Pra quem não sabe, não tem estresse. Tá lá no Aurélio: Ombudsman. “Nos países de democracia avançada como, p. ex., a Suécia, funcionário do governo que investiga as queixas dos cidadãos contra os órgãos da administração pública. 2.P. ext. Pessoa encarregada de observar e criticar as lacunas de uma empresa, colocando-se no ponto de vista do público.”

Pois então, esse órgão trabalha, principalmente, para a igualdade dos salários entre mulheres e homens. Aqui, assim como em todo o mundo, ainda existem mulheres que, com as mesmas qualificações que seus colegas do sexo masculino, ganham menos no final do mês. Aí acontece o que não poderia: o chefe do JämO sai e a chefa que o substitui recebe menos do que ele.

Ann-Marie Bergström (foto à esquerda) recebe 62 mil coroas por mês (o equivalente a mais ou menos 9 mil dólares) enquanto Claes Borgström (à direita) recebia 74.900 coroas (mais ou menos 11 mil dólares). Pra realizar o mesmo trabalho.

A expressão em sueco do dia é skenet bedrar, as aparências enganam.

October 4, 2007

Dois lados da moeda

A Suécia, se é que você ainda não sabe, não é um país perfeito. Está perto, mas não é perfeito. Senão, vejamos:

Cara: Paguei pelo meu parto, uma cesariana, 240 coroas suecas, o equivalente a 63 reais. Por essa quantia, paguei a preparação da cirurgia, o chamado pré-operatório, a anestesia, a sala de operação, todo o tipo de material necessário, as horas de trabalho dos três médicos e da parteira que me acompanharam e ainda as três noites e quatro dias da suíte em que ficamos hospedados, com atendimento medicinal 24 horas por dia, incluindo café-da-manhã, almoço e jantar (pra mim; meu urso teve direito apenas a café-da-manhã). Meu urso pagou 450 coroas (118 reais) por ter dormido na cama extra no meu quarto. Durante esse tempo, Max foi examinado por dois médicos, como é rotina com os recém-nascidos, e mandado pra casa saudável.

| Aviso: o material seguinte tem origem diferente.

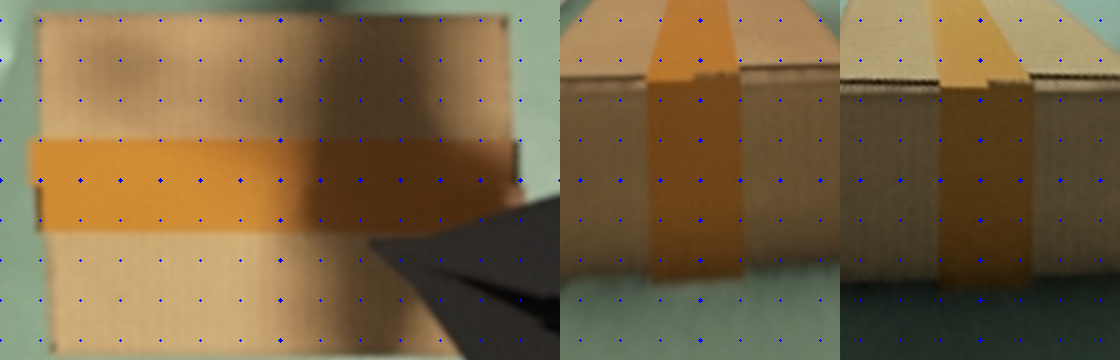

Além disso, todo o pré-natal é gratuito, assim como o controle do desenvolvimento do meu filho, feito quase que semanalmente.

Coroa: Se lembram daquele trabalho de verão que tentei conseguir, o que precisava de gente para atender telefone num centro empresarial local? Pois é. Eu não consegui. E, dia desses, fiquei sabendo o por quê. Encontrei com a agente de empregos que me ajuda aqui e ela me disse que havia entrado em contato com a tal da mulher com quem falei no telefone. A agente perguntou a razão de eu não ter conseguido o trabalho e a mulher disse, candidamente: “Ah, porque ela fala com sotaque. Tenho muitos clientes de Malmö (sul da Suécia, onde se fala um sueco complicado, chamado skånska [skônska]) e tive receio de ela não entender o que eles dizem.” Primeiro: não tenho cinco anos de idade. Se não entendo, pergunto e peço pra repetir. Segundo: a maioria dos suecos aqui do norte tem dificuldades de entender skånska. Terceiro: essa sirigaita só não ganhou uma ação na justiça por discriminação no meio das fuças porque eu simplesmente não tenho energia pra isso nesse momento.

E mais: descobrimos hoje de manhã que deu ladrão no nosso carro. Os imbecis quebraram a janela traseira lateral direita, tentaram tirar o rádio (não conseguiram), levaram algumas cópias de CDs que tinhamos lá (deixaram, no entanto, os CDs de Max, com cantigas de ninar brasileiras), roubaram algumas moedas e uma lanterna do porta-luvas.

A palavra em sueco do dia é nyans, nuance.

May 9, 2007

Blogs, ódio e mais um aniversário

Foto de Erika Stenlund

Às vezes fico pasma de como a Suécia, com todo o avanço tecnológico pelo qual é mundialmente conhecida, pode ser, por vezes, tão atrasadinha em algumas coisas. O fenômeno dos blogs por exemplo, que estourou no Brasil lá pelo ano 2000, atingiu seu auge aqui somente em 2005. Os jornais nativos, depois de desacreditar blogs de jornalistas como páginas desimportantes cheias de detalhes esdrúxulos da vida alheia, descobriram que blogs são um senhor portão de entrada de leitores — o que é ótimo pros negócios. Que cronistas e alguns jornalistas com voz própria são blogueiros por excelência. Só depois disso que os primeiros blogs de jornais surgiram.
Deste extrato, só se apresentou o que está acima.